Просто я и представить не мог, чтобы когда-нибудь мог бесследно исчезнуть, оставить Житиво, где летом такое ласковое солнце, где столько беспричинной радости, где даже слезы сладкие, и потому, расплакавшись, не можешь остановиться, где дни и такие же таинственные темные ночи, когда можешь сколько захочется летать над землей, — чувство вечности праздника было у меня от рождения, и его, думалось, нельзя выбросить или вытравить из моей души ни мудрыми справедливыми словами Аровской, ни рисунками-схемами Гаевского, ни теми многочисленными книгами, прочитанными позже, ни даже убедительными рисунками человека в разрезе, где были нарисованы его органы: номер один — голова, номер два — сердце, номер три — легкие и так далее вплоть до номера пятьдесят восемь… И чем больше меня убеждали, что праздник когда-нибудь закончится, чем чаще ходил я на житивское кладбище, в тот заброшенный уголок, где могилы уже почти сравнялись с землей и только обросшие лишайником памятники напоминали, что на это место тоже кто-то приходил каждую весну и плакал, но вот уже никого не осталось, ни тех, кого хоронили, ни тех, кто хоронил и плакал. Чем больше я все это осмысливал холодным умом, тем больше мне не верилось, что и я когда-то пойду той же дорогой, которой прошло столько людей; мне не то что думалось, а верилось, что я — исключение, может, только это единственное чувство и заставило меня пойти по манящим стежкам-дорожкам, чтобы далеко-далече найти реальное доказательство тому, что тогда и там существует.

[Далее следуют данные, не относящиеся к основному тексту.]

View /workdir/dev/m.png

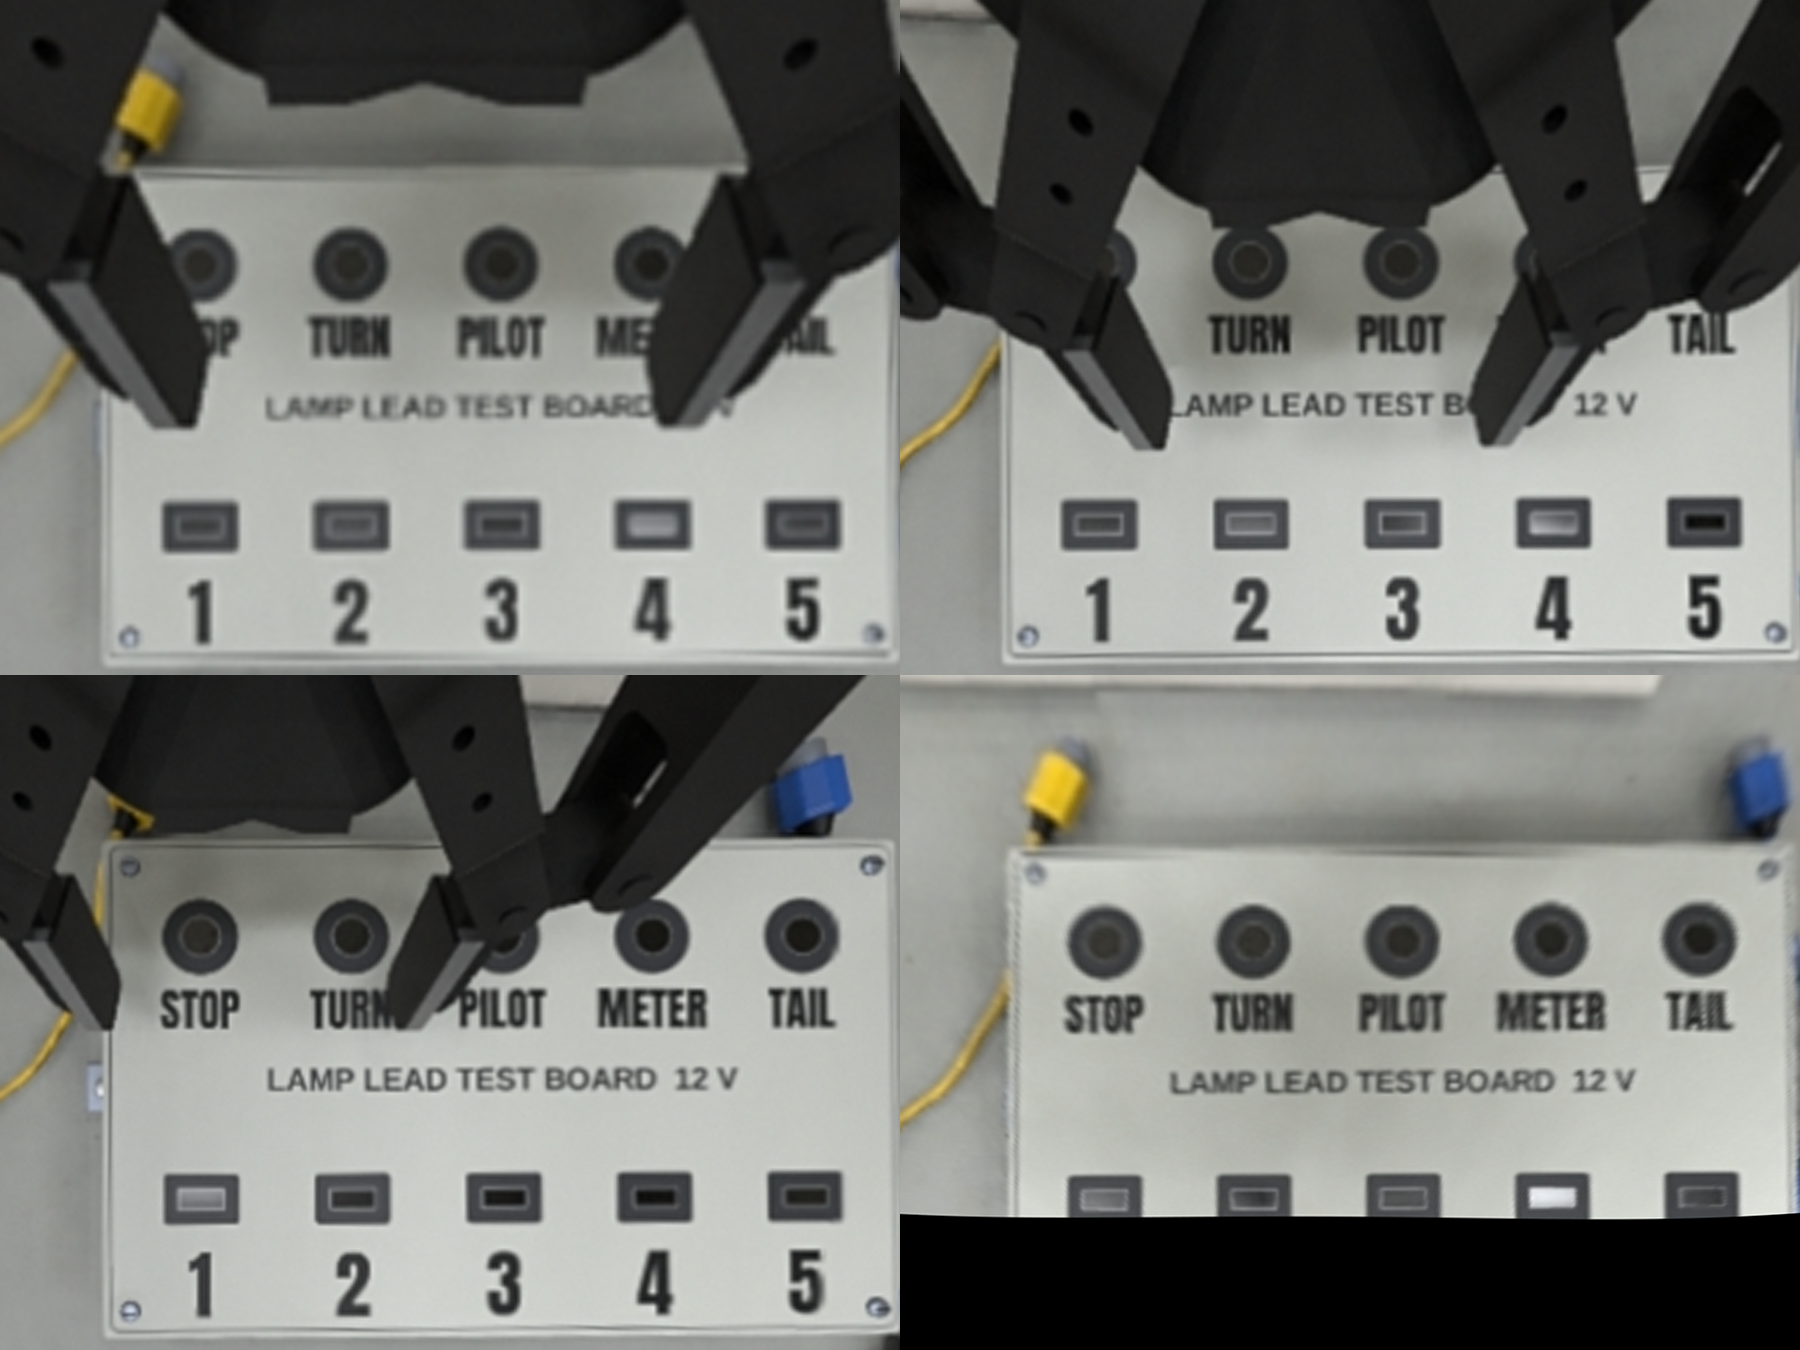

Не с этого ли все и началось: с извечного стремления достичь чего-то недостижимого, что тебе и не принадлежит, и все начинается еще с детства, с того мгновения, когда в душу закрадывается мечта о трехколесном велосипеде, а затем уже, чуть позже, неизвестно откуда появляется мысль о стежках-дорожках, по которым ты когда-то поедешь если и не на трехколесном велосипеде, то на попутной машине, а то и просто отправишься пешком к своим манящим вечно счастливым и вечно веселым городам и еще дальше — по тем спиралям, о реальном существовании которых узнал на уроках Гаевского, и, обогнав солнце, понесешься к иным галактикам, все дальше и быстрее, навсегда оставляя знакомый порог хаты, конек крыши, на который когда-то с вожделенным страхом карабкался и карабкался, оставляя Житиво и житивцев, Евку, Житивку и бор, наконец, единственное, что может утолить человеческую жажду познания — чувство полной власти над пространством и временем, и это чувство будет как вершина, как тот конек крыши, с которого когда-то стремился увидеть свои стежки-дорожки.
Это чувство, видимо, заложено в нас с рождения, возможно, его у нас даже в избытке, не потому ли люди так часто и поспешно обрывают и без того тонкие связи с прошлым, даже не представляя, что их ждет впереди. И я тоже не был исключением, был не лучше и не хуже других, и потому так легко и безоглядно пылил по дороге в направлении больших городов, где с помощью Науки, Ее Величества Науки, надеялся открыть и доказать не людям, а себе, что я хотя бы чего-то стою, и не вчера, не сегодня или завтра, а вообще во все времена, ибо в конце концов — завидная логика, которой мне сейчас не хватает, — не мог ведь я из ничего появиться и в ничто превратиться.
Такого быть не могло.
Такого и быть не может.
И потому, чтобы убедиться в своих предположениях, я одержимо занялся медициной.